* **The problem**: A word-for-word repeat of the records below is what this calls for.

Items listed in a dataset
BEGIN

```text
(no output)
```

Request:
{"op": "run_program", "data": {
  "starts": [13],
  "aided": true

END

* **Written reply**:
```text
(no output)
```

Request:
{"op": "run_program", "data": {
  "starts": [13],
  "aided": true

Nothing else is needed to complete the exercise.